Scientists from academic institutions reported at the 2013 annual American Association for Cancer Research meeting, results from preclinical studies which showed that certain bladder cancers and mesotheliomas have metabolic changes and are more likely to respond to treatment with ADI-PEG 20 (pegylated arginine deiminase) if they are deficient in the enzyme, argininosuccinate synthetase (ASS). This enzyme plays an important role in the synthesis of the amino acid arginine required for proteins in cell growth and function. Its deficiency in certain cancer cells requires these cells to obtain arginine from the circulation in order to survive. ADI-PEG 20 destroys arginine in circulation thereby preventing the cancers from growing.
Gupta et al from The Cleveland Clinic (abstract No. 11) reported on the identification of ASS deficient bladder cancers, and found that 110/187 (58.5%) had marked reductions in levels of ASS. Tissue culture studies with an ASS deficient bladder cancer cell line showed that ADI-PEG 20 treatment resulted in activation of a kinase (GCN2) known to be triggered by amino acid deprivation. Downstream changes also included induction of a gene (CHOP) that correlated with a reduction in cell viability. These findings demonstrate that ADI-PEG 20 regulates gene expression and changes in cellular metabolism, and suggest that bladder cancers may be good candidates for ADI-PEG 20 therapy.

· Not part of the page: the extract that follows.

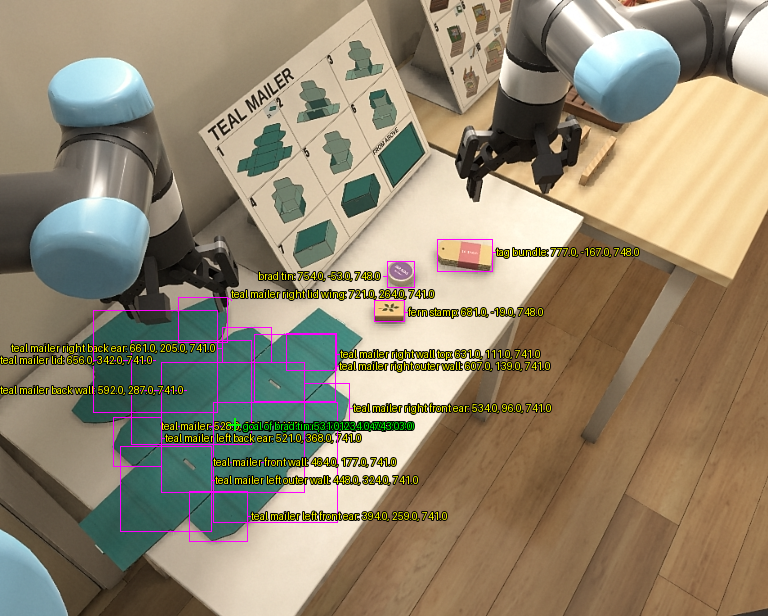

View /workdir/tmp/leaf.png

Ghazaly et al from Barts Cancer Institute, Queen Mary University of London (abstract No. 1885) determined the metabolic changes induced by ADI-PEG 20 treatment in a panel of bladder cancer and mesothelioma cell lines. Arginine depletion was noted in all treated cell lines irrespective of ASS expression, however the reduction was at least one-log-fold greater in the ASS-negative tumor cells. The amino acids citrulline and glutamine were upregulated specifically in ASS-negative tumor cell lines. Another impact of ADI-PEG 20 treatment was on pyrimidine metabolism in the ASS-deficient tumor cells with up-regulation of thymine and down-regulation of thymidine. Notably, the reduction of the thymidine nucleotide pool was linked to suppression of thymidylate synthetase and dihydrofolate reductase, important enzymes in the folate pathways. This study provides an insight into possible metabolic pathways affected by ADI-PEG 20. The impact of ADI-PEG 20 on thymidine metabolism, in particular, may possibly be employed as a potential biomarker for optimizing the efficacy of ADI-PEG 20 in the treatment of arginine auxotrophic cancers.
“These data provide further information on the metabolic changes induced in cancer cells by ADI-PEG 20, and suggests that arginine deprivation therapy with ADI-PEG 20 may have utility in a variety of tumor types. Polaris is currently sponsoring a worldwide phase 3 pivotal clinical trial with single agent ADI-PEG 20 in hepatocellular carcinoma,” said John Bomalaski , M.D., Executive Vice President, Medical Affairs, of Polaris. “We also have a number of phase 1 and phase 2 clinical trials underway with ADI-PEG 20 including mesothelioma, melanoma and prostate cancer. Our study in prostate cancer is the first to combine ADI-PEG 20 with another anticancer agent, docetaxel and we are excited with the initial results and the potential for future combination cancer therapy with ADI-PEG 20. In addition, another study combines ADI-PEG 20 with cisplatin, an agent with extensive use in a variety of cancers,” he added.